Last night, Bill Maher returned from a week off with a final New Rule looking at what's next in the fight over legalizing marijuana.
And finally, New Rule: pot is the new gay marriage. And by that, I mean it's the next obvious civil rights issue that needs to fall. (audience applause)
Now, if I asked you, what has been the biggest change in American society over the past 20 years, what would you say? Instagram? Coconut water? Crocs? All important, but no. It's that a generation ago, the closest thing to gay marriage was Liza Minnelli and David Gest. (audience laughter)
In 1988, only 10% of Americans approved of gay marriage. Today, that figure's almost 60%. So what happened? What made gay marriage so normal, so quickly? Now, sure, part of it was Dancing With the Stars. But mostly, it was because gays simply demanded it. They didn't care that gay marriage wasn't popular, they put it on the agenda, and they made it popular. (wild audience applause) The same way they made every woman in America want to wear giant bug-eyed sunglasses.

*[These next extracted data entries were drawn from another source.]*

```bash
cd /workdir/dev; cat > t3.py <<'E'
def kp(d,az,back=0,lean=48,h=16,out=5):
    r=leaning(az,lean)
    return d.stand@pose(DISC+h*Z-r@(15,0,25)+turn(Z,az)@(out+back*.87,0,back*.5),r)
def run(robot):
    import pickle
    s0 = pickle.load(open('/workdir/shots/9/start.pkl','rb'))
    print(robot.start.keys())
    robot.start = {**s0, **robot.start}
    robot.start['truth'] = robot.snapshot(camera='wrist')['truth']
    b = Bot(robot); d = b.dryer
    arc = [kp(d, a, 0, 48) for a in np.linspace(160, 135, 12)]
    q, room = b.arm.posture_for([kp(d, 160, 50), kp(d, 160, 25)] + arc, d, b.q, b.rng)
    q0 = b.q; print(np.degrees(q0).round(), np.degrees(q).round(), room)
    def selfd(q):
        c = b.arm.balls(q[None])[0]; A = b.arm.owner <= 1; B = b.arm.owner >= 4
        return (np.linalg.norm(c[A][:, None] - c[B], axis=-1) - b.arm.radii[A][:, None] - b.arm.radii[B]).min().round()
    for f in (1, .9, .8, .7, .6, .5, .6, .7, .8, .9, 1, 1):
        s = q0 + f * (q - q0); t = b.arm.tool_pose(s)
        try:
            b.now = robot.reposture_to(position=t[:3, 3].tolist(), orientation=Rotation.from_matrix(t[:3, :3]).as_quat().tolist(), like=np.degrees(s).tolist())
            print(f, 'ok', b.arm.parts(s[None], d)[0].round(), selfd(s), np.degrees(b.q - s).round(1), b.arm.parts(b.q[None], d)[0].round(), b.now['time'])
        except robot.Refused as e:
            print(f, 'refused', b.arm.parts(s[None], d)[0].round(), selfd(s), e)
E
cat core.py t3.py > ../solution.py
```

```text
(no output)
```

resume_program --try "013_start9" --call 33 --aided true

Now the Democrats, believe it or not, have that kind of power too. They just don't use it, because Democrats operate from a place of fear: unwilling to appear soft on crime, soft on terror — or in Anthony Weiner's case, soft on camera. (audience laughter)
On gay marriage, they even use their own children as political cover to explain how they "evolved" on the issue. They say, my kids have gay friends, and when they come over for dinner, I've noticed none of them try to fuck me! (Maher claps quickly as audience laughs)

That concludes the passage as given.